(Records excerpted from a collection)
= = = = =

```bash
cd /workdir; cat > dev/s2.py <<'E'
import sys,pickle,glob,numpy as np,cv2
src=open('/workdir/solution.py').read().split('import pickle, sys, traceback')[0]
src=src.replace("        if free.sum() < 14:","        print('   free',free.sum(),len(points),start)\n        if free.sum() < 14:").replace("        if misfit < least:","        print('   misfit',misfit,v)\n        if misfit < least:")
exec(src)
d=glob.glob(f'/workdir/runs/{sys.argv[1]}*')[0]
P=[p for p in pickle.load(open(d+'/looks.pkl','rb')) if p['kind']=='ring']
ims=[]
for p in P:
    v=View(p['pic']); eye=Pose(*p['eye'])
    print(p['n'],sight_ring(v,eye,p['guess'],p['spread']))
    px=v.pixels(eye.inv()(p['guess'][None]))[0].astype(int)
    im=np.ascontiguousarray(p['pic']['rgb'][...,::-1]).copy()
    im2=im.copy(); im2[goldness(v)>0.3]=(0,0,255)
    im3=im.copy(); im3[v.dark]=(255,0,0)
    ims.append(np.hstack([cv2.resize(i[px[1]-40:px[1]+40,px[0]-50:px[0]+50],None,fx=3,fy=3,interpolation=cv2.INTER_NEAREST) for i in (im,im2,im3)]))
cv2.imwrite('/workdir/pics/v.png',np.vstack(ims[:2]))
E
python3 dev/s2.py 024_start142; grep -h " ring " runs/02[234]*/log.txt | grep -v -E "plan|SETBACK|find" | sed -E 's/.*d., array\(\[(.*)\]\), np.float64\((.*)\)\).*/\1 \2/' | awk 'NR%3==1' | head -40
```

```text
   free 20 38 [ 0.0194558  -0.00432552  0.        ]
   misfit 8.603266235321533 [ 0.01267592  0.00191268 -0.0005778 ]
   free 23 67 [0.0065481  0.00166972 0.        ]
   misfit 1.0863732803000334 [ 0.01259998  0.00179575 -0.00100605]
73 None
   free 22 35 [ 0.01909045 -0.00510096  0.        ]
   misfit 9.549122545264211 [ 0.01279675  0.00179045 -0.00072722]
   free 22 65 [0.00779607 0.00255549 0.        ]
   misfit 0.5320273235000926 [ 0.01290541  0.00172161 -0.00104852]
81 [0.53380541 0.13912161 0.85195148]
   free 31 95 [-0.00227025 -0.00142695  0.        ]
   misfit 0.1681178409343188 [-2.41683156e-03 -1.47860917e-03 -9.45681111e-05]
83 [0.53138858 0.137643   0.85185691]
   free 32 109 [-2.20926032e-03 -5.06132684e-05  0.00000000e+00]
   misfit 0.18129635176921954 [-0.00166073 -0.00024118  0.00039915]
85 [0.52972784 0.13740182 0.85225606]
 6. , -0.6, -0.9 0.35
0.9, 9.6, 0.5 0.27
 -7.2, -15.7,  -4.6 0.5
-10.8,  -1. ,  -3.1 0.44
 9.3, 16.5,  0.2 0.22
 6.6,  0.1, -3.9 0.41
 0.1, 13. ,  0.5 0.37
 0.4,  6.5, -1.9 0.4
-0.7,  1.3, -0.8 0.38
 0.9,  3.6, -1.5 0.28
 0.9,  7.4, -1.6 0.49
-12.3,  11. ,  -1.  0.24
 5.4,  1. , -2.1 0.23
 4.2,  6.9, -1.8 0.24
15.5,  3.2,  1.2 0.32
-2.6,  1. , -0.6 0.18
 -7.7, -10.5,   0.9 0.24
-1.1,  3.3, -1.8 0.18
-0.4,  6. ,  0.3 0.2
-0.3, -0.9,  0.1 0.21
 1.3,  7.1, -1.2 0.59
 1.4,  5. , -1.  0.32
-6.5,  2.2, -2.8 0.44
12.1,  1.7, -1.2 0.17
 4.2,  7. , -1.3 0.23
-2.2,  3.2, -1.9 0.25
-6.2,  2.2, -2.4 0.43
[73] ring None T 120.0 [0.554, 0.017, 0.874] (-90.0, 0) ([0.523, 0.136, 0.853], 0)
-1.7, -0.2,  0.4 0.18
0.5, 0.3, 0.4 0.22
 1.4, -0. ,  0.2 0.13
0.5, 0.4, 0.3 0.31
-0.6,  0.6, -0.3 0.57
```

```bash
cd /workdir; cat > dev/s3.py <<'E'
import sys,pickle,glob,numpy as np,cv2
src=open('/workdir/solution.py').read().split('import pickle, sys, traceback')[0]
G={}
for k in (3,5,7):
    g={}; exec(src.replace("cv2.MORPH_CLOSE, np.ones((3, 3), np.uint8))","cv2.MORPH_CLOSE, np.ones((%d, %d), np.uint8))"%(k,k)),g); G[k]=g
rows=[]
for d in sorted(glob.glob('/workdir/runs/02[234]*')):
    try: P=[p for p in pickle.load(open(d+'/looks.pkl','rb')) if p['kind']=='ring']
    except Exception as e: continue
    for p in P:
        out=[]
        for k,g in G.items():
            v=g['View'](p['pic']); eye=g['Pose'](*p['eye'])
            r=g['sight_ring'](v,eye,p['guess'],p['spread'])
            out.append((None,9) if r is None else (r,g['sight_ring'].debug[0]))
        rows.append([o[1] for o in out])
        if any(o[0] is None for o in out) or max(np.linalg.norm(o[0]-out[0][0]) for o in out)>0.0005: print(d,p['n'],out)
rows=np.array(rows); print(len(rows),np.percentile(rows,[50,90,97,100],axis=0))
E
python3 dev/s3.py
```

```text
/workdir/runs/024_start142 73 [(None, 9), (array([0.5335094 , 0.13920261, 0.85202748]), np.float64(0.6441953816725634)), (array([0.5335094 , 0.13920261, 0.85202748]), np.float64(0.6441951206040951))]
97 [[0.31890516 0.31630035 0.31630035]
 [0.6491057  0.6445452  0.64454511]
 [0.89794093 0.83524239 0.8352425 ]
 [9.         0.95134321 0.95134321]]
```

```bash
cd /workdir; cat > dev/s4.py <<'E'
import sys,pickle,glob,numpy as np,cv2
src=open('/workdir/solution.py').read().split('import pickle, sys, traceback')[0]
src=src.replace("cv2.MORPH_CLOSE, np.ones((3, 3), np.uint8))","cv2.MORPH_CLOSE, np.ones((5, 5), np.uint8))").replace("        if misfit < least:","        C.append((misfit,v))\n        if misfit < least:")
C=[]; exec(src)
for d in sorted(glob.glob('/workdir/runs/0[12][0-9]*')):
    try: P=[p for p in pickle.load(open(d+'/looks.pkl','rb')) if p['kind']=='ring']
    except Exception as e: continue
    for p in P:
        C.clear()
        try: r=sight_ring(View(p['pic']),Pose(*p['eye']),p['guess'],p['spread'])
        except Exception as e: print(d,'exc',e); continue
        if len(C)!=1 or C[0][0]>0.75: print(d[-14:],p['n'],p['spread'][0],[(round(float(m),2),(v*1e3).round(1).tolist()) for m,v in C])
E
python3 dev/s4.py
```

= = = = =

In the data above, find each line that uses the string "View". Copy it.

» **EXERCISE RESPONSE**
    v=View(p['pic']); eye=Pose(*p['eye'])
            v=g['View'](p['pic']); eye=g['Pose'](*p['eye'])
        try: r=sight_ring(View(p['pic']),Pose(*p['eye']),p['guess'],p['spread'])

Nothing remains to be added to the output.